We Company, the US-based workspace provider whose largest investor is telecommunications and internet group SoftBank, filed today to raise up to $1bn in an initial public offering.
The company hopes to eventually raise $3bn to $4bn from the offering, people briefed on the plans told the Financial Times. It has not decided the market on which it plans to float.
Founded in 2010 as WeWork, We Company has built a network of more than 520 co-working spaces spanning 111 cities across 29 countries, offering desks, offices and office suites together with free printers, office equipment and ultra-fast broadband.
The company rebranded in January this year to reflect its intention to expand into areas such as accommodation, education and financial services, at the same time as it raised $2bn from SoftBank at a $47bn valuation.
We Company more than doubled revenue year on year to more than $1.53bn in the first six months of 2019 while its net loss widened from $723m to $905m in the same period. It made a net loss of almost $1.93bn over the course of 2018.
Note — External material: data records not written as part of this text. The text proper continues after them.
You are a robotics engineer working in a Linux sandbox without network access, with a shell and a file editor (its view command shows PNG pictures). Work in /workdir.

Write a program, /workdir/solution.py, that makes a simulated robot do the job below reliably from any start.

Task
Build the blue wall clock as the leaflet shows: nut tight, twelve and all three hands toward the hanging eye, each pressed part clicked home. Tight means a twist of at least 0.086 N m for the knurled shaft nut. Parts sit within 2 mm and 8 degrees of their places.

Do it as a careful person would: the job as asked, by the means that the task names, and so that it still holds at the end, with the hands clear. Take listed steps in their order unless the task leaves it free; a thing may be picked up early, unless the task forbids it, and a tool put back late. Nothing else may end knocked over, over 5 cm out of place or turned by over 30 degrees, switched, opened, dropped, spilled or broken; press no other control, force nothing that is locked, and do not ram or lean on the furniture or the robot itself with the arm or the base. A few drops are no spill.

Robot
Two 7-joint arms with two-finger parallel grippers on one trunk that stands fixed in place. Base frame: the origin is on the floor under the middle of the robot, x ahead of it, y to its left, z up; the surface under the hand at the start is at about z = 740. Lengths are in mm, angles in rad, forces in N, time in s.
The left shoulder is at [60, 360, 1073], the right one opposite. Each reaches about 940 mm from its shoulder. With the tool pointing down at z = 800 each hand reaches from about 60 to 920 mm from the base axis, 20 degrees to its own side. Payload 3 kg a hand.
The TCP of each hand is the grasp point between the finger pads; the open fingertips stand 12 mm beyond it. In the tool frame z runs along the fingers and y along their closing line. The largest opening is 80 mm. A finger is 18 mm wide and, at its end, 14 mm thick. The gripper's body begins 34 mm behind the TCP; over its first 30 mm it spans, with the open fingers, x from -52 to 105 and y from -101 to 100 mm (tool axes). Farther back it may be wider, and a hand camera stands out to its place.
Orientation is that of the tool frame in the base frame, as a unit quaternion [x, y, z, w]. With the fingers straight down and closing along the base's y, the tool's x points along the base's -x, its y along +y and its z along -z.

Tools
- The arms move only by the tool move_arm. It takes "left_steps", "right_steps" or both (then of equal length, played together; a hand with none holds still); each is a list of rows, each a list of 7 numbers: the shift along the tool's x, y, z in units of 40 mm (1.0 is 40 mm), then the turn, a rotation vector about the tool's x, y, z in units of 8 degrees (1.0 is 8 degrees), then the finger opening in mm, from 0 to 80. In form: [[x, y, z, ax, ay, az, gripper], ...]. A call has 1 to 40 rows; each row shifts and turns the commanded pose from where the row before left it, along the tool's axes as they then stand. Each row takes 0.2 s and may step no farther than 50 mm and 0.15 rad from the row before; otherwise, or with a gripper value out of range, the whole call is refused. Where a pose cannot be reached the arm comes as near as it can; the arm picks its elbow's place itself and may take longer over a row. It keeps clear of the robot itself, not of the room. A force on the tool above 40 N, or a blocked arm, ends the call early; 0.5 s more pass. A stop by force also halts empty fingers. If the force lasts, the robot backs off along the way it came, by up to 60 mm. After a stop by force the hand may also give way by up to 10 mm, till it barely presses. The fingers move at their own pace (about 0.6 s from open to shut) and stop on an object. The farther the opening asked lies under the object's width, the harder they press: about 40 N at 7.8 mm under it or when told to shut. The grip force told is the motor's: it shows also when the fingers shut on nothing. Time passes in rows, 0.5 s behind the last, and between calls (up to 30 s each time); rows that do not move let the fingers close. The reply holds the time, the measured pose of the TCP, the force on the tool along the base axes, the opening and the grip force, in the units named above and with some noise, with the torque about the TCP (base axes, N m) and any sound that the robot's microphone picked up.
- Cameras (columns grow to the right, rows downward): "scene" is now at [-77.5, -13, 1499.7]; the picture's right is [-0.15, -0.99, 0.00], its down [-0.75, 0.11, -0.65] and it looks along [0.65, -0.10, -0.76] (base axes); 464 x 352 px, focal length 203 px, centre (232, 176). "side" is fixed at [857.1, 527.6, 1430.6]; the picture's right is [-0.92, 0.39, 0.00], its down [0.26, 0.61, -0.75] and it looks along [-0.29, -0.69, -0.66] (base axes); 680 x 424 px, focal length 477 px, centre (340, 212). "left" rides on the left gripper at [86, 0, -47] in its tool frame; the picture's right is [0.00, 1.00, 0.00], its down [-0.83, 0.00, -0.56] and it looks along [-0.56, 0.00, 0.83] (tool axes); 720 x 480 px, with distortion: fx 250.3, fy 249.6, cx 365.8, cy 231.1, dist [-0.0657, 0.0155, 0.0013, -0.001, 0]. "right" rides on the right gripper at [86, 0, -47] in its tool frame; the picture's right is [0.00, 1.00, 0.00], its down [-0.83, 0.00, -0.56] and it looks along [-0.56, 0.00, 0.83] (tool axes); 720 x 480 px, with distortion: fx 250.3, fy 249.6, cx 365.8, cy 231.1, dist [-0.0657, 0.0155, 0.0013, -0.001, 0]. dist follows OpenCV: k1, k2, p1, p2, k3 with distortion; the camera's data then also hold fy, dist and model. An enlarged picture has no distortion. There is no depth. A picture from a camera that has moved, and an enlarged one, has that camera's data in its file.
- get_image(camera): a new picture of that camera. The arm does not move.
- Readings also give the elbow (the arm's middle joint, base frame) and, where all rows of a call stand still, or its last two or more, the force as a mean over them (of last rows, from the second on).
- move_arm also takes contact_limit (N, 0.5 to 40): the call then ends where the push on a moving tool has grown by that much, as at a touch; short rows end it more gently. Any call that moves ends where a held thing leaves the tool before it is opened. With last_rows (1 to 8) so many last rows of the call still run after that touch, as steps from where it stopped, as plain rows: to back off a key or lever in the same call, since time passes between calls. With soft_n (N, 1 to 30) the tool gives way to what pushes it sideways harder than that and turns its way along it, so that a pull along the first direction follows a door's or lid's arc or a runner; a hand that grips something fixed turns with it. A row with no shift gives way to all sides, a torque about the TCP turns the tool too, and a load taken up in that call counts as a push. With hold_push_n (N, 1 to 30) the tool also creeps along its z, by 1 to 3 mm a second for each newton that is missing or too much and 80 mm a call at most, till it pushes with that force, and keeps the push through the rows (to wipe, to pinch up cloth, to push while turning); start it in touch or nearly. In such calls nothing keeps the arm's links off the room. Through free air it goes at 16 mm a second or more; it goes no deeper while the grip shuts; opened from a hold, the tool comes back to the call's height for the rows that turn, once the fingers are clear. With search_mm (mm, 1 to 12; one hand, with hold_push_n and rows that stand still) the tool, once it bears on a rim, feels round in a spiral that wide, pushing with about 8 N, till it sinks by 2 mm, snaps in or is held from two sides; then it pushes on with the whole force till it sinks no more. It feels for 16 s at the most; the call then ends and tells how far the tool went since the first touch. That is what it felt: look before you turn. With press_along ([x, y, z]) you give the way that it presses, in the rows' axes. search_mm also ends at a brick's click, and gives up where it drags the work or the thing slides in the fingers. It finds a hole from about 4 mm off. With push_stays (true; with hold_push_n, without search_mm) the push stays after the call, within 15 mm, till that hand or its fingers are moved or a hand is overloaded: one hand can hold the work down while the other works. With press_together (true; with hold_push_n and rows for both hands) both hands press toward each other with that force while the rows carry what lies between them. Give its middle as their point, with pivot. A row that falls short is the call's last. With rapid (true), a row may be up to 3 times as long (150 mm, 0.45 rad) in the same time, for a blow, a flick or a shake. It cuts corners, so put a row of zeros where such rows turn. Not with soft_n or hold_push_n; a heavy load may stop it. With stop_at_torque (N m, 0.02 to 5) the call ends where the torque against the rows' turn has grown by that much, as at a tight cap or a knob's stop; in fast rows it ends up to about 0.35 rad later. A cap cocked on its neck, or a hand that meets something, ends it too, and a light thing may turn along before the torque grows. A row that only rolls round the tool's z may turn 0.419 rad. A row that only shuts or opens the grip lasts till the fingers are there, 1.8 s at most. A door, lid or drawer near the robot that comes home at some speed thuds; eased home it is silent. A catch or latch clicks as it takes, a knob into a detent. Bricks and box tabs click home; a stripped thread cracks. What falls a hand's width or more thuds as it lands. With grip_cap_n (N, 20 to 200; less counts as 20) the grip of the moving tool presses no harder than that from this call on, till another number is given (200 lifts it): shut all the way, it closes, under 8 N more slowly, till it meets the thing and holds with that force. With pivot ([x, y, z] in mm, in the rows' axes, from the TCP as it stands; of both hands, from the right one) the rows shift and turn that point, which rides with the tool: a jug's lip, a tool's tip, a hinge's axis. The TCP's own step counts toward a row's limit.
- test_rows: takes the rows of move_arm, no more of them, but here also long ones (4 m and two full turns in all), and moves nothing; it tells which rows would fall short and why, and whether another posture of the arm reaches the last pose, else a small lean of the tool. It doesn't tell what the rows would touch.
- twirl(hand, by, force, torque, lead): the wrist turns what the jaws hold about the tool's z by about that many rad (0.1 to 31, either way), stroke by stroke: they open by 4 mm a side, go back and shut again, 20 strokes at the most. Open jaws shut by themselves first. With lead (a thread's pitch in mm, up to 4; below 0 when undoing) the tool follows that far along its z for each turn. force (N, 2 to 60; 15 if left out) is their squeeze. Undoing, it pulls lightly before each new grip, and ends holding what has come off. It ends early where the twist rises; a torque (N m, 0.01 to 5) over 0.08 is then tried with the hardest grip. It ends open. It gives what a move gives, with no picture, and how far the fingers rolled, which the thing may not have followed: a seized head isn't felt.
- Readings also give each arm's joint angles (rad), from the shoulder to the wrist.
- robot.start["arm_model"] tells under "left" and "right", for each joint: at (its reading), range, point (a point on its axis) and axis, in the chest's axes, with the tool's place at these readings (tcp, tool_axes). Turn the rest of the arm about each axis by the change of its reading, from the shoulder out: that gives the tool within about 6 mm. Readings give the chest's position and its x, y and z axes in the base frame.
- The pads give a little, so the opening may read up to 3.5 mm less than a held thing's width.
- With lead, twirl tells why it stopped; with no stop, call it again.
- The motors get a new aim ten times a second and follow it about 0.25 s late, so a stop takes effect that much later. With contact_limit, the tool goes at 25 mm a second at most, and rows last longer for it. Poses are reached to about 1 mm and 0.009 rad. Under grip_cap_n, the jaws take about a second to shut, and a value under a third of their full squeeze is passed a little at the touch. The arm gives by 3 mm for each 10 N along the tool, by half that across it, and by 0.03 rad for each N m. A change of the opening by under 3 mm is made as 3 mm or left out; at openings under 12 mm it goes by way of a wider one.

The offering will consist of class A shares, with company founder and CEO Adam Neumann the only holder of class B and C shares, which have 20 times the voting power. He owns almost 112 million class B shares, nearly 1.1 million class C’s and about 2.4 million class A’s.
SoftBank and its Vision Fund collectively own almost 114 million shares, and the next largest investors are venture capital firm Benchmark (32.6 million) and investment banking firm JP Morgan (18.5 million).
The IPO filing states that SoftBank and its affiliates have committed almost $10.7bn to We Company and subsidiaries in China, Japan and the Asia Pacific region, in addition to $1.7bn through a Vision Fund affiliate known as SBWW Investments. It is also financing We Company’s Creator Fund.
We Company has added $124m in funding since the January round, according to securities filings. SoftBank had provided $1bn of convertible note financing in August 2018 before agreeing in November to supply $3bn of warrant financing during 2019.
SoftBank and Vision Fund had combined to buy $3bn of primary and secondary shares in WeWork in an August 2017 deal, in addition to investing $1.4bn in three regional subsidiaries.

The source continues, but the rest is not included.